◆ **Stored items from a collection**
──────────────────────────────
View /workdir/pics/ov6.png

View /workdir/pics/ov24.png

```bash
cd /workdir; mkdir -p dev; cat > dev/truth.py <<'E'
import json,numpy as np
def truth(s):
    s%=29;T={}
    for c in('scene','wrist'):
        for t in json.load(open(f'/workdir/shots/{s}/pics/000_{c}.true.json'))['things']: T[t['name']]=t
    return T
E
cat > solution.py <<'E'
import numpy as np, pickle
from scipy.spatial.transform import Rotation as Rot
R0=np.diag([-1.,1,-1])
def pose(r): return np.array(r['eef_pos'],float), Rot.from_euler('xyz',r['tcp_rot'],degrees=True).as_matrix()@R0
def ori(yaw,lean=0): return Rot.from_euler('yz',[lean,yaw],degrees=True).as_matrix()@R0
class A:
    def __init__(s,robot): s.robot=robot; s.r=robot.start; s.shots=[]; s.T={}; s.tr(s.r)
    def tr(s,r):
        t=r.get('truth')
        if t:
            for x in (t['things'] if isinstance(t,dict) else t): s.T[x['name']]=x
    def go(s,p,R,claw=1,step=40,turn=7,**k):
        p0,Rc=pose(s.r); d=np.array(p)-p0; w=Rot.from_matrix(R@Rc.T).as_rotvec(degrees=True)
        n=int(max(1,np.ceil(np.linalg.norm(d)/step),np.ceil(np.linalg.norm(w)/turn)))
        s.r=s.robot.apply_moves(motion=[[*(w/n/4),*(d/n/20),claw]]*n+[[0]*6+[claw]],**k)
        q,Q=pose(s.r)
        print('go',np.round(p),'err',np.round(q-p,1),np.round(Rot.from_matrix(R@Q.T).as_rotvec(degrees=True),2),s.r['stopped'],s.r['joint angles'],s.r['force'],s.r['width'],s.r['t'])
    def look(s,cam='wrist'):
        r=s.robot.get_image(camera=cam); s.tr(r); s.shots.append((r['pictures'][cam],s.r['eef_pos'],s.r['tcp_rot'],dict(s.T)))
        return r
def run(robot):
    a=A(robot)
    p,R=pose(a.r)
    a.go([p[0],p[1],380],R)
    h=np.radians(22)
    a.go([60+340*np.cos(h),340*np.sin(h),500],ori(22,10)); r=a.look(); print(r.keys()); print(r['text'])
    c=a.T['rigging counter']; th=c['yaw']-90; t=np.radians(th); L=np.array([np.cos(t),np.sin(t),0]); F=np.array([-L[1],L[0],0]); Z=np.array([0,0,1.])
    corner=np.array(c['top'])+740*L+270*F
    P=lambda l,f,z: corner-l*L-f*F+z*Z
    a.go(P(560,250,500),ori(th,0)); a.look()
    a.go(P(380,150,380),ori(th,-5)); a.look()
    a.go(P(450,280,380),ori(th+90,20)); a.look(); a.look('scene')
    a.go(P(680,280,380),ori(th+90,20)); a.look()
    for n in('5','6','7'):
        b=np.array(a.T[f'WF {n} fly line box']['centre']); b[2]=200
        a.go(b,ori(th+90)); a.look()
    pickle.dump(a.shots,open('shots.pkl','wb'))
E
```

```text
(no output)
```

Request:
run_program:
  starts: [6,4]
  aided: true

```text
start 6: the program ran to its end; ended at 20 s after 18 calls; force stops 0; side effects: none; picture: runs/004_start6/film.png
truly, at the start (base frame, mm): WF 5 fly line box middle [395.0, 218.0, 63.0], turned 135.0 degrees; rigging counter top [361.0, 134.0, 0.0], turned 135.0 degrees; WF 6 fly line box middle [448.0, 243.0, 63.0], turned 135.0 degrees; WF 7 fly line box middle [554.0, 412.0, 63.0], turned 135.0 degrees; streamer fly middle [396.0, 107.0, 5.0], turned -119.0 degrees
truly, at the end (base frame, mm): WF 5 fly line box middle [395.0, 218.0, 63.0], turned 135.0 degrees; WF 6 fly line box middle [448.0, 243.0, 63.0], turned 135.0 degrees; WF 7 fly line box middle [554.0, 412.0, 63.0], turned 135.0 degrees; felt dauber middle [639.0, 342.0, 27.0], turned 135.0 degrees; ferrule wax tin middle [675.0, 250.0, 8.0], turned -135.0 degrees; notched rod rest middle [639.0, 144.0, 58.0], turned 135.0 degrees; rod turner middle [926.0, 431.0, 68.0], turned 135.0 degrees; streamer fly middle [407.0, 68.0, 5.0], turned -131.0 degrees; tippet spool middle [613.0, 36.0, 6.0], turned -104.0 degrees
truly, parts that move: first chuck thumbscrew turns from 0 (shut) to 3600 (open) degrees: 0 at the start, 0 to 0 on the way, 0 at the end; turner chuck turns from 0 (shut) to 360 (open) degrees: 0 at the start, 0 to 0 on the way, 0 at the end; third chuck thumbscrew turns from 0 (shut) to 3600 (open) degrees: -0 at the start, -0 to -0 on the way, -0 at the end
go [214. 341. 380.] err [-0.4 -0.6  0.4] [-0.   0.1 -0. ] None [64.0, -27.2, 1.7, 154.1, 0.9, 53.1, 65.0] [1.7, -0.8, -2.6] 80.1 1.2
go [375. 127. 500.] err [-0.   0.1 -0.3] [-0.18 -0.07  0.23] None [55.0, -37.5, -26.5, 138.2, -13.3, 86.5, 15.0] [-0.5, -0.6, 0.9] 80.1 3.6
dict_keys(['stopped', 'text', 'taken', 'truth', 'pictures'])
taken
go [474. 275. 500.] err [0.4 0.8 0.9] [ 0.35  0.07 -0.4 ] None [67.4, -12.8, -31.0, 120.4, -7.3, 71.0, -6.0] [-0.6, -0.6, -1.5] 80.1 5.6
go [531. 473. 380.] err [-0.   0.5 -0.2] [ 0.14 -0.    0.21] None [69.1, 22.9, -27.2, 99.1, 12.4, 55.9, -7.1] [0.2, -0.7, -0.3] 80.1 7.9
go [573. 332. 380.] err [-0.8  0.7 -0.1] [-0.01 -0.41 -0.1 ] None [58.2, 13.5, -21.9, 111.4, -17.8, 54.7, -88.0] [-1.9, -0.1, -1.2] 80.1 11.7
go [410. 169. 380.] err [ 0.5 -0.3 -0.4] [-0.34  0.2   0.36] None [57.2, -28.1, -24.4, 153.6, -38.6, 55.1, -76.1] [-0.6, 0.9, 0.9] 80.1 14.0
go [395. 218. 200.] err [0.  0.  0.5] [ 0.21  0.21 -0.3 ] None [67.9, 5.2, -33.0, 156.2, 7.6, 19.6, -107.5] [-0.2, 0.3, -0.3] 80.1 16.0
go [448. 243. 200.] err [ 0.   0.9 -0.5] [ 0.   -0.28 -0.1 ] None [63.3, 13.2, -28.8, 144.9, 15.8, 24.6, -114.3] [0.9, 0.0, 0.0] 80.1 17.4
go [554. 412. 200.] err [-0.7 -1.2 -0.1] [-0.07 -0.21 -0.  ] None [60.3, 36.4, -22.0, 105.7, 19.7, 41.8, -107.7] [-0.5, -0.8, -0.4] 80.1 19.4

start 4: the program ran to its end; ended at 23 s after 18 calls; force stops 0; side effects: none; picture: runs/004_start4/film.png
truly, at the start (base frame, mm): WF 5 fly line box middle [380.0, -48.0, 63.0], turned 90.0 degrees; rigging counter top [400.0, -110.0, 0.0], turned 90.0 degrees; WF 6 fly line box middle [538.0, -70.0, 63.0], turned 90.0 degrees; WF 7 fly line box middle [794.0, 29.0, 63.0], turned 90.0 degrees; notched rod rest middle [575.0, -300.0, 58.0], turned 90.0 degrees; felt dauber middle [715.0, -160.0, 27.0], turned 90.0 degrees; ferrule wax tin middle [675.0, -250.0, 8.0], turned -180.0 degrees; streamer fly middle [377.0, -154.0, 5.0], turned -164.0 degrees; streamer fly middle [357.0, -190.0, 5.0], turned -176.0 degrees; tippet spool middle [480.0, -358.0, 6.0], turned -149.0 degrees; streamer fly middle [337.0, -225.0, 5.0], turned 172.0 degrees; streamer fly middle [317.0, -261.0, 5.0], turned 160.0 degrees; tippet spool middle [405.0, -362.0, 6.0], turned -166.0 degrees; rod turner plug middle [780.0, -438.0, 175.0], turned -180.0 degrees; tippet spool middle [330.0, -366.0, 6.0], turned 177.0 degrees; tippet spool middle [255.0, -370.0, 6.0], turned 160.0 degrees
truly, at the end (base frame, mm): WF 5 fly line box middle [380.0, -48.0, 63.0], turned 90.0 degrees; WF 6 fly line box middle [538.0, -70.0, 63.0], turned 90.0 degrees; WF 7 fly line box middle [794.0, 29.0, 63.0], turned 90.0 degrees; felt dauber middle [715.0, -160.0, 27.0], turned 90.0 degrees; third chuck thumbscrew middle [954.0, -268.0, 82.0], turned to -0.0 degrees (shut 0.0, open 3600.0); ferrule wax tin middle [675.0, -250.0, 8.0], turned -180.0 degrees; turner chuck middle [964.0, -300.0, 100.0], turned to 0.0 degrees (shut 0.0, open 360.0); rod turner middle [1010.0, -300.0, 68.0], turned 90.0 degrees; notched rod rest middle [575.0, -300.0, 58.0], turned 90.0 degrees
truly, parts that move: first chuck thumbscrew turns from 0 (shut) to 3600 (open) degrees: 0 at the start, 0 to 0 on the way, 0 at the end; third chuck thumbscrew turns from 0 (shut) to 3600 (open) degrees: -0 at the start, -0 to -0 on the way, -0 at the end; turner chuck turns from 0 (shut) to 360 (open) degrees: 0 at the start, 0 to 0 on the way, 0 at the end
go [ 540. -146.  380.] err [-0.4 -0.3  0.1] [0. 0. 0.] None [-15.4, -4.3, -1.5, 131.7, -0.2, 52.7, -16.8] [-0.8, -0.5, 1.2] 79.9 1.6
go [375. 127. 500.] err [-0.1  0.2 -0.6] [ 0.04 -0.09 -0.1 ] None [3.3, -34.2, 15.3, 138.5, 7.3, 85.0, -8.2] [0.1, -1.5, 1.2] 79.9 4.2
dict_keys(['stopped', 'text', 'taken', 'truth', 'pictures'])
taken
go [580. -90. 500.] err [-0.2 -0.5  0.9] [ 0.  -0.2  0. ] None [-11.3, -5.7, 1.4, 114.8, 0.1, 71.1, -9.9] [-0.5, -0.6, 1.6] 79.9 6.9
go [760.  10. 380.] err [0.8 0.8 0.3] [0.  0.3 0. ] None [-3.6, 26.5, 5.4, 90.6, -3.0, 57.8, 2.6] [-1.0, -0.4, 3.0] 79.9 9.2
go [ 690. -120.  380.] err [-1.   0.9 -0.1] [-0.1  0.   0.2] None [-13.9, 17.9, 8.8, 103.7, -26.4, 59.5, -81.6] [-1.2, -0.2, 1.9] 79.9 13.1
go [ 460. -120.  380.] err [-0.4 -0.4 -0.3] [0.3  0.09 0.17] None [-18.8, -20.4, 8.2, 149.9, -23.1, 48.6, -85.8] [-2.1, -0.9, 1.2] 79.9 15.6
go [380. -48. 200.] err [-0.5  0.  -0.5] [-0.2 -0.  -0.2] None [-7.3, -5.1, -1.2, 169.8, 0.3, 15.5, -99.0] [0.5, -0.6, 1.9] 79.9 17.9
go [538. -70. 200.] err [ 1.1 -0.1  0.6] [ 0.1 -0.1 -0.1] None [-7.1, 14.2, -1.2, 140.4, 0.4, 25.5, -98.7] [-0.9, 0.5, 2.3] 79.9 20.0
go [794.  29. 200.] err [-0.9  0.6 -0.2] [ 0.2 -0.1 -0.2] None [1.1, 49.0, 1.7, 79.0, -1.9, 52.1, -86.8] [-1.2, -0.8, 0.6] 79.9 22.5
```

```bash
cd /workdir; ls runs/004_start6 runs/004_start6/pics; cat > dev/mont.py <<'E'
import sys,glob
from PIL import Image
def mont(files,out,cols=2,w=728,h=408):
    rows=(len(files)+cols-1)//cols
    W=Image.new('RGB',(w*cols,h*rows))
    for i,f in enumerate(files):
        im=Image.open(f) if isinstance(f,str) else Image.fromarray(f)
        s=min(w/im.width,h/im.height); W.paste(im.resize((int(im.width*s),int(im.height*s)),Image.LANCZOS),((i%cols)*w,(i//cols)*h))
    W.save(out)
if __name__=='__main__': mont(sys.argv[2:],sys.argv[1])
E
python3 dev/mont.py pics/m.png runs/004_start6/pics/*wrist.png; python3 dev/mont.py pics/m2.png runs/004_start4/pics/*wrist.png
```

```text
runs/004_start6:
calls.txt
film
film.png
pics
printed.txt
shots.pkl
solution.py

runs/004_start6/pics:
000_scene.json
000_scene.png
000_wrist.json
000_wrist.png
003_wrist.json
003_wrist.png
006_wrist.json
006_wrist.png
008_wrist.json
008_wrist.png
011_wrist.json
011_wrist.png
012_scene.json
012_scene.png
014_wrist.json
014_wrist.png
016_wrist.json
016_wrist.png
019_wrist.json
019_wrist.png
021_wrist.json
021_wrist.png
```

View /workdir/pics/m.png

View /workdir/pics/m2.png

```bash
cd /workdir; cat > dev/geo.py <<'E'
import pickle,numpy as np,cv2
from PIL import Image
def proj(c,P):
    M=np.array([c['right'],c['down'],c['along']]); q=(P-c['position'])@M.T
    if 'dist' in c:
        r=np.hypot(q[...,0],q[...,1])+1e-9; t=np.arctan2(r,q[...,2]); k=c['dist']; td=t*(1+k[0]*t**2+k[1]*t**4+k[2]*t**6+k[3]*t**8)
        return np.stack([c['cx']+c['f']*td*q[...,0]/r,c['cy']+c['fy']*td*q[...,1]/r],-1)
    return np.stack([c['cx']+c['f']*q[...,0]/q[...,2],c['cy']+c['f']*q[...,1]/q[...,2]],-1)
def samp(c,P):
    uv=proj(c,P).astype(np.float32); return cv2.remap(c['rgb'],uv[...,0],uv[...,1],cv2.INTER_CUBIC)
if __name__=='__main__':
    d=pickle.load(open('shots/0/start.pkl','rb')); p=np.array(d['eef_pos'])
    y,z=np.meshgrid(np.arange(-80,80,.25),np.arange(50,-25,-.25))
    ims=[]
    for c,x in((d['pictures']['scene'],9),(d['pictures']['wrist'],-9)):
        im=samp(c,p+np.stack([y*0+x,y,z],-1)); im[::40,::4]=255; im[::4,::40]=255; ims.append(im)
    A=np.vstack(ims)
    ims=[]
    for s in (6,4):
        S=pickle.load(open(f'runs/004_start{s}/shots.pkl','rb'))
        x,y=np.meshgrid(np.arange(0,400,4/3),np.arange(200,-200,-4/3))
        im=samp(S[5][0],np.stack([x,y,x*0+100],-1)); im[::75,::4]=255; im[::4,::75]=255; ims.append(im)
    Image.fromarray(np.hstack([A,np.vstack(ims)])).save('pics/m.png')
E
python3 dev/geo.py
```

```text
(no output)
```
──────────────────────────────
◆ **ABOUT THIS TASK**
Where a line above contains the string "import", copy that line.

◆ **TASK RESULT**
import json,numpy as np
import numpy as np, pickle
from scipy.spatial.transform import Rotation as Rot
import sys,glob
from PIL import Image
import pickle,numpy as np,cv2
from PIL import Image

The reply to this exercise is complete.